I have been unable to find out from the debates in another place with how many small shops through which subsidies may leak we are dealing. How many are there and how many are concerned with subsidies? What proportion of the total of subsidies is likely to go through them? I suspect that it is a very small amount.

We are adding not to the Government's administrative costs, but to the compliance costs of shopkeepers—unnecessarily, I suspect, because even if the amount of subsidy in each shop were to leak out, I dare say that would be a very small amount of public money. We have to balance the advantages of saving a small amount of public money against the inconvenience.

Mr. Giles Shaw (Pudsey)

When we discussed this matter in Committee, some of us were concerned to press the Government to omit the implications of the maximum price orders and display notices for small shops. When we saw the concession that would offer either display of the notice or the keeping of records for reference, we felt we had gone some way in demonstrating the rightness of the moral argument.

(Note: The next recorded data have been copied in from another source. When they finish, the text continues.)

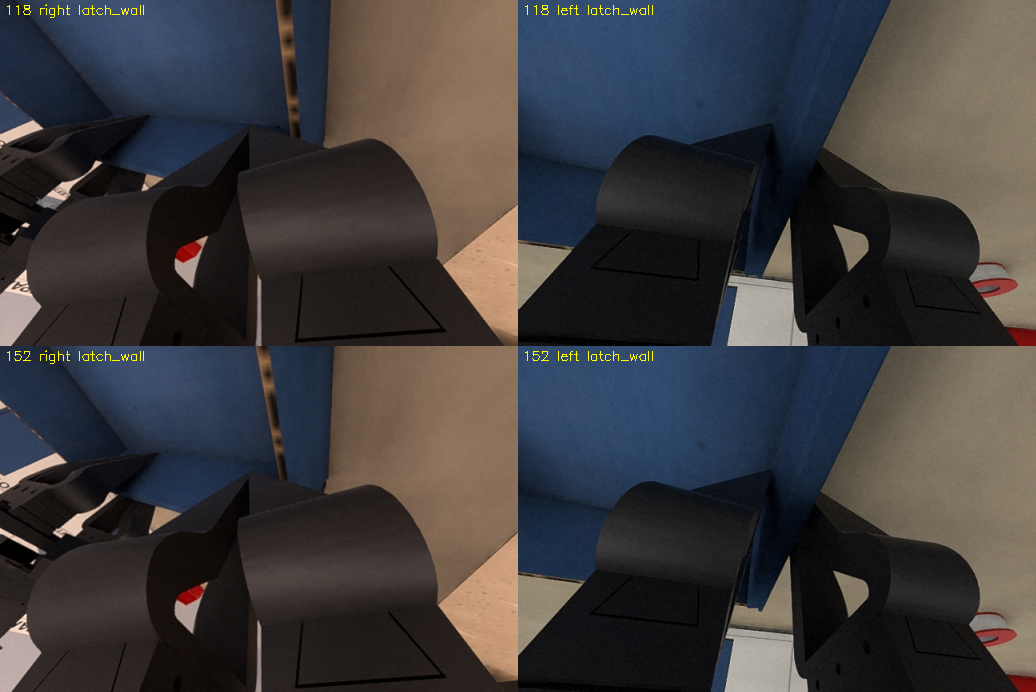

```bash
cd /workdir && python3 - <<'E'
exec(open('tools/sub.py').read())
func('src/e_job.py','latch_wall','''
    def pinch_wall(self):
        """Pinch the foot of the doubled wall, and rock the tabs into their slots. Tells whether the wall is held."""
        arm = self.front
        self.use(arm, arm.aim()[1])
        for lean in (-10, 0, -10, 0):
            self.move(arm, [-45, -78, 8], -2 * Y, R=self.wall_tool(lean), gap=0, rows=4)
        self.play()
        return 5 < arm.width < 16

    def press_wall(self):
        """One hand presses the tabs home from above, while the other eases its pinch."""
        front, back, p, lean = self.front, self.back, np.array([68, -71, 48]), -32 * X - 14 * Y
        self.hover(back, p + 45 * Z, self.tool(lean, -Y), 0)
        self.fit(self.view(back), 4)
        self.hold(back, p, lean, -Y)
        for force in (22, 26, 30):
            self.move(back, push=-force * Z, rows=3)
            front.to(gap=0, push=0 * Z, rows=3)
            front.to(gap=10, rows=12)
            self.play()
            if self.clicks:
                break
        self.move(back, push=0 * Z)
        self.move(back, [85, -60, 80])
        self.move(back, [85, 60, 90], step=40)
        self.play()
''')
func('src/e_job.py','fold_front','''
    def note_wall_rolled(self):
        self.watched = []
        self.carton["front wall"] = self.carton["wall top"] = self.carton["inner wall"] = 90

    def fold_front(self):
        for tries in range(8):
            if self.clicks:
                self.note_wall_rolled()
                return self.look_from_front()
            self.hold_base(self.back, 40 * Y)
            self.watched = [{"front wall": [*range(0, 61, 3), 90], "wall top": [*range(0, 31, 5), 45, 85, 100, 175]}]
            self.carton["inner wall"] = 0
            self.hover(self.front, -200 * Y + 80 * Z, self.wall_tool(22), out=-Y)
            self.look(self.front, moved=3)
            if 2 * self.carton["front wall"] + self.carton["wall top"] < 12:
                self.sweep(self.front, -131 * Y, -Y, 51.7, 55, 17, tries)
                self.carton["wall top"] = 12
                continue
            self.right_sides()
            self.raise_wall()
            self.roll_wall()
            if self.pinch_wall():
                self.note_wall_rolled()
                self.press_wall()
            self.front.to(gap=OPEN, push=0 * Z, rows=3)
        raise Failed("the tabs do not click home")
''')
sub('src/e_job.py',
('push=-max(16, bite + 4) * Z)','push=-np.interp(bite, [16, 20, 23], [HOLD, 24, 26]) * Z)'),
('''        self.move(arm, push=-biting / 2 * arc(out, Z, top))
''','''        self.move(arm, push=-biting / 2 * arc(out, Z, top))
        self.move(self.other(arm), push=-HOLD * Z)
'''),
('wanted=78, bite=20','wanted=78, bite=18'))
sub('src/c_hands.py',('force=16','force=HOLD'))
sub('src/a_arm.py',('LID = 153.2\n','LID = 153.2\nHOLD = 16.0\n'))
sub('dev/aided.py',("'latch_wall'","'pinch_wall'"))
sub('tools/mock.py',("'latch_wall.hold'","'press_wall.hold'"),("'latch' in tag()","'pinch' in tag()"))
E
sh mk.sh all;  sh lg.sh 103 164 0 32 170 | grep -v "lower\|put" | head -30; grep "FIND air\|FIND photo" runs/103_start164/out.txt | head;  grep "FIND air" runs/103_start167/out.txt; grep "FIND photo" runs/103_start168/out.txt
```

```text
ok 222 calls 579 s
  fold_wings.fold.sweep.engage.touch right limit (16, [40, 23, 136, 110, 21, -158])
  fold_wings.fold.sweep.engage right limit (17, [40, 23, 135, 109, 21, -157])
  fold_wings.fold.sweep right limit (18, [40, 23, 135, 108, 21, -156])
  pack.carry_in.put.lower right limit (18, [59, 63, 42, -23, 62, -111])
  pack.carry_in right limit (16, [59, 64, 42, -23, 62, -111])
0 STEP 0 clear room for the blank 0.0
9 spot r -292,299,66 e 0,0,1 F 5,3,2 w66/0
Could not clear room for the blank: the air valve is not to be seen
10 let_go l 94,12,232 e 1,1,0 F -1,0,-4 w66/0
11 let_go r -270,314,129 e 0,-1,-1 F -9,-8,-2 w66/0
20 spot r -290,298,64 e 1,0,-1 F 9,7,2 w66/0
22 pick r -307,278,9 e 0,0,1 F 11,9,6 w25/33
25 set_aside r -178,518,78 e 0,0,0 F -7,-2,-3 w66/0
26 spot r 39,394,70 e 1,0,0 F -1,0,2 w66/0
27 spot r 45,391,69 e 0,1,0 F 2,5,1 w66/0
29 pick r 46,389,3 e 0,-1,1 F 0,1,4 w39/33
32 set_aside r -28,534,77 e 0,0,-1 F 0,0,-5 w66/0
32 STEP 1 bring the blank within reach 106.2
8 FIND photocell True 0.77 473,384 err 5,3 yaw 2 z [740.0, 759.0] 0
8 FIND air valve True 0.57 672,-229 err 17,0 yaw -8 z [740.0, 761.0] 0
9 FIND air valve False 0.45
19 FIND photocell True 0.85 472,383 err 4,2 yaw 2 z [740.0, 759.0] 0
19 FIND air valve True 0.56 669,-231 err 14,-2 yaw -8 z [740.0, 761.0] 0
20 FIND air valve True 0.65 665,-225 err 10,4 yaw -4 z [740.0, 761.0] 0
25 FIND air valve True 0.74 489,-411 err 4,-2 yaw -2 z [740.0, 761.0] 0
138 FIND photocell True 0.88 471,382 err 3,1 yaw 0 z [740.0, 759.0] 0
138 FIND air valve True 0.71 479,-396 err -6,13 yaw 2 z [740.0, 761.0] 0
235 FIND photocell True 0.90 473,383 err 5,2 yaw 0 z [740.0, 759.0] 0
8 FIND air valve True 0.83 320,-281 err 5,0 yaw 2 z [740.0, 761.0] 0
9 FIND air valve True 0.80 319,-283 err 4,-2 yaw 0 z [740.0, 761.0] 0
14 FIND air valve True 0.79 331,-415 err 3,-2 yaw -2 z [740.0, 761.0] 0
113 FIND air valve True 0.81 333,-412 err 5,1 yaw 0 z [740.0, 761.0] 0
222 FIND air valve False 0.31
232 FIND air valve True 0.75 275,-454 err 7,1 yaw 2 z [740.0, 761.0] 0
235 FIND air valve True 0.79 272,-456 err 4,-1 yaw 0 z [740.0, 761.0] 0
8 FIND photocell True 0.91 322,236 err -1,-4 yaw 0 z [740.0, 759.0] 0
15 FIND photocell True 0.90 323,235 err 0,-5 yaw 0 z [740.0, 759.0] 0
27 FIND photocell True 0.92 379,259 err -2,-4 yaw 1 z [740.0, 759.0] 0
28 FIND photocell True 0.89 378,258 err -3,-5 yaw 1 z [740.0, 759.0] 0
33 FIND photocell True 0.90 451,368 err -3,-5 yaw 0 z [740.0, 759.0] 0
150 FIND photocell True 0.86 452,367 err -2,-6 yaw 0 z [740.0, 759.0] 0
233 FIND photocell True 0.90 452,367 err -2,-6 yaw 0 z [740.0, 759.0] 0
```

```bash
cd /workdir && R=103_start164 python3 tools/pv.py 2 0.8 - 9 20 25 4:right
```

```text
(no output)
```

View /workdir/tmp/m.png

It is absurd that we should be considering whether this information is useful to the public and whether it should be displayed or kept in a drawer. It is either useful and important information or it is not. As Government agree that it may be displayed or kept in a drawer, we must ask what is the object of having the information circulated to the smallest shopkeeper.

If it is not available to the consumer looking around and she has to ask for it, it can hardly be a particularly important piece of information in the retail situation, and this is the contention behind the Lords amendments which we wish to support. It is that, at this level of trading, the kind of information required to be kept is frankly useless to the consumer and the shopkeeper. Its utility is in direct relation to its accuracy and it will have to be kept up to date at increasing speed in view of the way in which food prices are now moving.

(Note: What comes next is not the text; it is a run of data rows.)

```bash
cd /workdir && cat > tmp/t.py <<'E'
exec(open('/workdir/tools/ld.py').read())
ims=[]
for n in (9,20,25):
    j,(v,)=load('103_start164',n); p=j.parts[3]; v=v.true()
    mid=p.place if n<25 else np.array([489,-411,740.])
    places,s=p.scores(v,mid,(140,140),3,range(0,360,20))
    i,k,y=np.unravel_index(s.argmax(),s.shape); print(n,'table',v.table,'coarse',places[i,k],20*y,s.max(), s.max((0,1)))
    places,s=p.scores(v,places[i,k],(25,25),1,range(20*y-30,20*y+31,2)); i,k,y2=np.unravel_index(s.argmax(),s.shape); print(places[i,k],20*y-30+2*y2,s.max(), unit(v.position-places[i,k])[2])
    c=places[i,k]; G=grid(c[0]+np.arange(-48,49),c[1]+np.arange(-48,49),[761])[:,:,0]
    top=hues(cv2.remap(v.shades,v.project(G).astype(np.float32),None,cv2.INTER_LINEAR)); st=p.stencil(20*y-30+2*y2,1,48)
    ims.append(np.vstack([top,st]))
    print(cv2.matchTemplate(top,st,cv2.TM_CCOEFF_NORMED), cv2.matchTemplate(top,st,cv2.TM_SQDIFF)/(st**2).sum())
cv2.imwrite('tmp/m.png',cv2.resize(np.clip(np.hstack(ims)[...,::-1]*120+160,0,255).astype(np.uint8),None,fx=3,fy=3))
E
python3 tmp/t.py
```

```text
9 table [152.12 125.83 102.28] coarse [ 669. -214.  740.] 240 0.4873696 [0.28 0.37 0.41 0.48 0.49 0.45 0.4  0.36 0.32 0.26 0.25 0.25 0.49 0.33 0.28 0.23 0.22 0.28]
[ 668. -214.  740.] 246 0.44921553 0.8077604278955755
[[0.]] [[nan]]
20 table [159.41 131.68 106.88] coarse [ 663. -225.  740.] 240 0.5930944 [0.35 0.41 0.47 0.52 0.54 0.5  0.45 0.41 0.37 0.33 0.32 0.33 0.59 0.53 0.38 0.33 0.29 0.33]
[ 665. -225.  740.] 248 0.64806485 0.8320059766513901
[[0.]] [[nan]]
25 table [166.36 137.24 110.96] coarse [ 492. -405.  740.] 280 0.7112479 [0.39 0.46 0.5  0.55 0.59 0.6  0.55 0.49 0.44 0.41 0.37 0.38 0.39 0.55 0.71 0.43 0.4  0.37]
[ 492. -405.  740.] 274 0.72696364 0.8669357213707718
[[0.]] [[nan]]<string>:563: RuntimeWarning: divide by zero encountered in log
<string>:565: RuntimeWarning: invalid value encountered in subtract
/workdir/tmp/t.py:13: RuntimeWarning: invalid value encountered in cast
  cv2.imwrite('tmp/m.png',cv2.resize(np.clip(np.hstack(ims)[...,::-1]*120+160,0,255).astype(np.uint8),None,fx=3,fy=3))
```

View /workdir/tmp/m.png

It would have to be used by the small shopkeeper in an intelligent and regular fashion and, with the best will in the world, I do not believe that the House could expect the lower end of the distributive trade to keep pace with what is required to utilise the information. The only possible use for it must be in the possible checks that may be imposed by the fair trading officers operating on behalf of the Department. As taxpayers, we would not wish them to be calling on the smallest outlets where the least trade is done in subsidised food. They should concentrate on maximum outlets where the greatest throughput is involved and where maximum prices for subsidised foods are of great importance.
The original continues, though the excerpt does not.